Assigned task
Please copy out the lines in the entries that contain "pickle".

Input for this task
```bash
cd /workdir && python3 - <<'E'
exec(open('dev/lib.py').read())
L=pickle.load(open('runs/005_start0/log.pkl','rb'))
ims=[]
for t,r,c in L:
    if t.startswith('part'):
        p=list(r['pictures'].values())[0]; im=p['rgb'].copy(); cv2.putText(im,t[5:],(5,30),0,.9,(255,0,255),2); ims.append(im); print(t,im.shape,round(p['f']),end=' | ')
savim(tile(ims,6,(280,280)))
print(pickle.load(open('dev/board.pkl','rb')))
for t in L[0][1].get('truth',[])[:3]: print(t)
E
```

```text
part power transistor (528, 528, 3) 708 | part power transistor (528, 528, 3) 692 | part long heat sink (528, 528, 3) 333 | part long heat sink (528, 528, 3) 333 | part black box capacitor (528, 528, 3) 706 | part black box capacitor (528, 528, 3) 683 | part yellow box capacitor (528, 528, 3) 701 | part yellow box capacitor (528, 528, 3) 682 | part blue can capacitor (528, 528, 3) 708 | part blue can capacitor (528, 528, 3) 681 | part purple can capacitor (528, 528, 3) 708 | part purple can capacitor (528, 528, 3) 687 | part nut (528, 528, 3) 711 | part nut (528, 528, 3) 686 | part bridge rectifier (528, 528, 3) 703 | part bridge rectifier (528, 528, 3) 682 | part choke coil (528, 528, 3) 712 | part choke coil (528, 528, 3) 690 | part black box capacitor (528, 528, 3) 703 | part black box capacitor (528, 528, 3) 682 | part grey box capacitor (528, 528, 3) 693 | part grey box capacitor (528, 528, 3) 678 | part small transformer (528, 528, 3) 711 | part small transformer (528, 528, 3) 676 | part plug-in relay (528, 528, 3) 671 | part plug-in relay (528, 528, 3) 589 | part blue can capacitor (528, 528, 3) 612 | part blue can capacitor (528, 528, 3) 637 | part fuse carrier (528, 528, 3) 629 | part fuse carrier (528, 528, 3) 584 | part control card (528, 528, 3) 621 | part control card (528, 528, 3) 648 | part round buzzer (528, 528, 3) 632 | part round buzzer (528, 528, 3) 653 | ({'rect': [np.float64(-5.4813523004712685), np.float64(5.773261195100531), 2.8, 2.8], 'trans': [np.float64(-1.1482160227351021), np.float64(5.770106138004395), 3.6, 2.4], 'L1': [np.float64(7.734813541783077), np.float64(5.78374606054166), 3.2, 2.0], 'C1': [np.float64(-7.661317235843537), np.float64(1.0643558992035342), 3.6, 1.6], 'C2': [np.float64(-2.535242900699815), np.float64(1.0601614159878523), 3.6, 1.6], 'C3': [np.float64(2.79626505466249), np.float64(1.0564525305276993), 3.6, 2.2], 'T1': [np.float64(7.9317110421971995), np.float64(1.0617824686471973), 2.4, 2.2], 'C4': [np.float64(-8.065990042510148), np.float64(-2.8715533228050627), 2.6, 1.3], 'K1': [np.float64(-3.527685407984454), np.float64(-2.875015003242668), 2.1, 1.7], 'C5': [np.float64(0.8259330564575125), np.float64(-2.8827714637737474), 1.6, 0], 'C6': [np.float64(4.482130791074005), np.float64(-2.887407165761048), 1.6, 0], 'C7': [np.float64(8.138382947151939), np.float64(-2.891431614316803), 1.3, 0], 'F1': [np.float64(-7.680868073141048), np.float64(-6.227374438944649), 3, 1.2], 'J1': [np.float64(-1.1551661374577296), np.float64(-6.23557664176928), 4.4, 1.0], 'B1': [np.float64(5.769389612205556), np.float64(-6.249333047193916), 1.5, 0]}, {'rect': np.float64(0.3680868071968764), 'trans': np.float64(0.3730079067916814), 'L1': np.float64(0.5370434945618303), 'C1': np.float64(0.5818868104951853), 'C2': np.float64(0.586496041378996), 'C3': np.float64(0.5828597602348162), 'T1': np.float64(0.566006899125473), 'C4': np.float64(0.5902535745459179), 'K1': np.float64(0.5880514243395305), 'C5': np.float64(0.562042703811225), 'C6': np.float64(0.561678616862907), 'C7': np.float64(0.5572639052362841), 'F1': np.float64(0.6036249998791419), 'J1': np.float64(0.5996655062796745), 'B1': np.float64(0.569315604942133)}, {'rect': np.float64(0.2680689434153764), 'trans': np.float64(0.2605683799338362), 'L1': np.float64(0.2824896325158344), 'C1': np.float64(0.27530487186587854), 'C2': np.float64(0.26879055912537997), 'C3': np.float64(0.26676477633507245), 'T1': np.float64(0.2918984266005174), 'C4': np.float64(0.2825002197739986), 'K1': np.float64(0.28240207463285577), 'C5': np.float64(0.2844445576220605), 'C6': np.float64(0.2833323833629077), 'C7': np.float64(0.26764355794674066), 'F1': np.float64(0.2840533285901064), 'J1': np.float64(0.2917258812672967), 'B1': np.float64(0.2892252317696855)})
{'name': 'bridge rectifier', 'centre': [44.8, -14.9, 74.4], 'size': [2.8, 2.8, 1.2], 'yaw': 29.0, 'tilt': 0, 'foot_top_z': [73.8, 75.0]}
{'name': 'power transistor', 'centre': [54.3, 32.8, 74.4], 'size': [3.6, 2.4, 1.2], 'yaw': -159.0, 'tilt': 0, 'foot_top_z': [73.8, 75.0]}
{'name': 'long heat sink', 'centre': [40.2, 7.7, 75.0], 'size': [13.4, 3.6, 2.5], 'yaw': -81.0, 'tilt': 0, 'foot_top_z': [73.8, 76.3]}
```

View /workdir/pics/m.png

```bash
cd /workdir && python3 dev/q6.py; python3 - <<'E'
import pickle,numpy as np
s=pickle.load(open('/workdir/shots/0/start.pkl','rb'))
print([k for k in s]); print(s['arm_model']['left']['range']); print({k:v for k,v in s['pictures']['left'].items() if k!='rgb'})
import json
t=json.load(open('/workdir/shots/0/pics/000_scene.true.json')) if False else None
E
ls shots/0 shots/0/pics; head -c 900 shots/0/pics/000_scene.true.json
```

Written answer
L=pickle.load(open('runs/005_start0/log.pkl','rb'))
print(pickle.load(open('dev/board.pkl','rb')))
import pickle,numpy as np
s=pickle.load(open('/workdir/shots/0/start.pkl','rb'))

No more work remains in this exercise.